QUESTIONS: If my goal is to contribute a maximum of 25% of my income up
to $44k a year and only invest in equities then a SEP IRA is the way to go.
However, if my goal is to contribute 25% of my income up to $44k, as well
as an additional solo contribution and have the flexibility to invest in
equities and/or private investments then solo 401k is a better option. For
example, on $144k salary I am limited to 25% or $36k with a SEP IRA. However,
with a solo 401k, I could contribute the $36k SEP portion, as well as $15k solo
401k portion.
To get this started, we could set up
a solo 401k through same financial institution (LPL) as my SEP IRA and continue
to have the equities portion managed by my financial adviser moving forward.
Based on $144k income, I would continue to put $36k into it each year.

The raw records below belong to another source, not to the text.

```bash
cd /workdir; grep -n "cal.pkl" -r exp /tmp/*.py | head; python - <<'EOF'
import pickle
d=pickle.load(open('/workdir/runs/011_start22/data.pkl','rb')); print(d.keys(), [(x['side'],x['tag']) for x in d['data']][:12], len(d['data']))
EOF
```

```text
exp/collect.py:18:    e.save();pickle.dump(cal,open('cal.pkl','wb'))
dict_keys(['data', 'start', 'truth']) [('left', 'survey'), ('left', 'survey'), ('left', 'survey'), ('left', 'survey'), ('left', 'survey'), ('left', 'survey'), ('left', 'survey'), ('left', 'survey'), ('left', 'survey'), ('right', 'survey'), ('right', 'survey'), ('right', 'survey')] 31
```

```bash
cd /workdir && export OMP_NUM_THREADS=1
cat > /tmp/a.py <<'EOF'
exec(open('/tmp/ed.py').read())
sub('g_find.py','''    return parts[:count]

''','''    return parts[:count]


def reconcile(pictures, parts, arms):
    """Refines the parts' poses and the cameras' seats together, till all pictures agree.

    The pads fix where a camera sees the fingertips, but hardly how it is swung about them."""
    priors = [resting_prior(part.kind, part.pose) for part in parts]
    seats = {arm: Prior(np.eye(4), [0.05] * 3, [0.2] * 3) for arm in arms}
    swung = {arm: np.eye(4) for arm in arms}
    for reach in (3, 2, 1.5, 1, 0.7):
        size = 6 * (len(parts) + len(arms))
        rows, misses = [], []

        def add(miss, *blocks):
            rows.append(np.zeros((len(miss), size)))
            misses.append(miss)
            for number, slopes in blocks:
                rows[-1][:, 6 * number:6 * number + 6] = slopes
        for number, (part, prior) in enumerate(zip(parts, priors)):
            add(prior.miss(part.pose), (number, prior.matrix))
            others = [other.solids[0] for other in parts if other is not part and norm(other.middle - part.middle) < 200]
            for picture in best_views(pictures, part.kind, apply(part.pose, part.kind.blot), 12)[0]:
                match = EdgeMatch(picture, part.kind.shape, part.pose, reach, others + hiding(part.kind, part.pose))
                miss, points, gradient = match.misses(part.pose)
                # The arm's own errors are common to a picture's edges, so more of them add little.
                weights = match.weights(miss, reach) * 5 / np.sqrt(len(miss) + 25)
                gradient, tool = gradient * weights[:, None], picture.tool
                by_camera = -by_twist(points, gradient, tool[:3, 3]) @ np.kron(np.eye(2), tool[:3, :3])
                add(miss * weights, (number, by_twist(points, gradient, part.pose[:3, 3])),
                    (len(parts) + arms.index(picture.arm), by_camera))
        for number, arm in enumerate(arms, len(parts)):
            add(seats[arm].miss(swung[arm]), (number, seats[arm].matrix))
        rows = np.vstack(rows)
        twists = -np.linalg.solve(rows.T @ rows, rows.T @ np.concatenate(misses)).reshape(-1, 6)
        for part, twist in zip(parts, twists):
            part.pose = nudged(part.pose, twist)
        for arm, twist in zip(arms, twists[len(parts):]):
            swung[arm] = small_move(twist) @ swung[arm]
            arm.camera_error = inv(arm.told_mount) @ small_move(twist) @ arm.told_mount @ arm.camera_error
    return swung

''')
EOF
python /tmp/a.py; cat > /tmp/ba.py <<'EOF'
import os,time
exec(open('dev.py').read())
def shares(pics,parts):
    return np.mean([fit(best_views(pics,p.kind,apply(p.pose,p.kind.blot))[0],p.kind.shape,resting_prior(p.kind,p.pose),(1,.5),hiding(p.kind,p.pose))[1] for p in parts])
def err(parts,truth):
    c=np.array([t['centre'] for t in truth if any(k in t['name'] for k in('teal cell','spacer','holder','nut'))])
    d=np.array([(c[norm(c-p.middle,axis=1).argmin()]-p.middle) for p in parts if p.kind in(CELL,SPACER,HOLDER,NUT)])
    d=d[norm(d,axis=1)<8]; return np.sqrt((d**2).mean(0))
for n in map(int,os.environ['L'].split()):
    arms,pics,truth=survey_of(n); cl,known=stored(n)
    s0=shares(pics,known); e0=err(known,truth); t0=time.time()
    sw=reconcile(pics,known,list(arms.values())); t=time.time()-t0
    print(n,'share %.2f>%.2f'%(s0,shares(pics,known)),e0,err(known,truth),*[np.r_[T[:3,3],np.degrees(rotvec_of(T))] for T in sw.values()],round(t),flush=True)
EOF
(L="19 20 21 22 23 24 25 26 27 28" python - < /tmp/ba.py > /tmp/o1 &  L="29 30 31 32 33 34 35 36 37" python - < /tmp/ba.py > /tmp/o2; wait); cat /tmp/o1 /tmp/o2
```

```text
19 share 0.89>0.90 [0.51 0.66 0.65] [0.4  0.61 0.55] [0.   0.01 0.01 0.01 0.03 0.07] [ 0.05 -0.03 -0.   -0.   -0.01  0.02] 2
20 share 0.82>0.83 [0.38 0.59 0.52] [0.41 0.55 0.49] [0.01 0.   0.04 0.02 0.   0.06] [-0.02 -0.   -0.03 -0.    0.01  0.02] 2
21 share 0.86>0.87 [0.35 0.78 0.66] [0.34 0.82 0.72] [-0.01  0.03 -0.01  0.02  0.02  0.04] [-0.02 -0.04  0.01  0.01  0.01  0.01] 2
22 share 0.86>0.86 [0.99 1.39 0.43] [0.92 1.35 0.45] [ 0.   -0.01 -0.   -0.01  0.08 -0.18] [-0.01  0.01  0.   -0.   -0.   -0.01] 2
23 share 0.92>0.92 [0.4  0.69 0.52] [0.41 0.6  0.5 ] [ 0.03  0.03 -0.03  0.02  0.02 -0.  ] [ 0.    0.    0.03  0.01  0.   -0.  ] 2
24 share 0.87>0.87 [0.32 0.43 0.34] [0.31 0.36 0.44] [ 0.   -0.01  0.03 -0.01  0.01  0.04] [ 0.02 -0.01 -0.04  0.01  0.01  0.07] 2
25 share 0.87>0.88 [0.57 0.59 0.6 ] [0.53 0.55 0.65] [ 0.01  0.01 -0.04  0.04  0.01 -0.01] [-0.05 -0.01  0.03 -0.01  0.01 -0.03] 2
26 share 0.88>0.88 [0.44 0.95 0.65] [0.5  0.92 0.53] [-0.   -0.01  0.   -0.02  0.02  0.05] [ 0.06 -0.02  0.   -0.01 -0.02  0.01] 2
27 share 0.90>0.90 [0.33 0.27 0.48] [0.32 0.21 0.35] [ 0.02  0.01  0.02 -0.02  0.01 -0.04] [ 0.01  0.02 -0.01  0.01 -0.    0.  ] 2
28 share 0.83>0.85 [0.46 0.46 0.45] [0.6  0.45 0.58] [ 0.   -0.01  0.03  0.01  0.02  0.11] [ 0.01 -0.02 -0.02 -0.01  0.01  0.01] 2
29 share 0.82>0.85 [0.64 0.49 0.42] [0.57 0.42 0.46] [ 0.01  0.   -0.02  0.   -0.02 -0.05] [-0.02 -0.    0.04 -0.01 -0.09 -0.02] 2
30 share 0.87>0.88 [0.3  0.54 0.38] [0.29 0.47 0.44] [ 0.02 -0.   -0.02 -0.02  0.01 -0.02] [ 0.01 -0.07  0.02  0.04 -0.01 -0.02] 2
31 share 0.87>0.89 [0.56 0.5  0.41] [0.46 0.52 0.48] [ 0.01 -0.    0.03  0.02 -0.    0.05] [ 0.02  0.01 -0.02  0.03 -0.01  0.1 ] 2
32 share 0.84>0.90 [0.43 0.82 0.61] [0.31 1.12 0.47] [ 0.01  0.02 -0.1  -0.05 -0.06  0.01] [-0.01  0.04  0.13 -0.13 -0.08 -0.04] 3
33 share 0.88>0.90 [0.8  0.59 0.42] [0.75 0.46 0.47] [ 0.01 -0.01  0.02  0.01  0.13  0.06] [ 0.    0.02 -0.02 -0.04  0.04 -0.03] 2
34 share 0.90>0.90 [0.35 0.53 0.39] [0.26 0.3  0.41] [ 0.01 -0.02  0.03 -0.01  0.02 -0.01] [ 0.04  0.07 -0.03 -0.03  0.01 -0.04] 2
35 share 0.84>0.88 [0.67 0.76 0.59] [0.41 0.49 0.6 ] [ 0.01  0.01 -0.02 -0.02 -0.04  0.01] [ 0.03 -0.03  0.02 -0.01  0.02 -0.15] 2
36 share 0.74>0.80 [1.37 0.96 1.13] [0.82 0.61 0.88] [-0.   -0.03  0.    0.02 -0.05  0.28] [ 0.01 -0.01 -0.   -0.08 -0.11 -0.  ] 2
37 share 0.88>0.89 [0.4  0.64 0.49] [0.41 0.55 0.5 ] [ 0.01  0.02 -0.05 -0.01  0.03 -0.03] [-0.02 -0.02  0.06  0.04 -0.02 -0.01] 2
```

Additionally, i would contribute $15k (based on $144k salary) to my new solo 401k and would have this money available for private investments.
Is this correct?
ANSWER: You are correct with respect to the
above except that LPL would not setup the solo 401k, but rather manage the
funds. As the solo 401k provider, we would take care of the solo 401k
compliance requirements in conjunction with you, such as filing the annual Form 5500-EZ, providing the solo 401k plan document updates, 1099-R reporting and
solo 401k loan document preparation.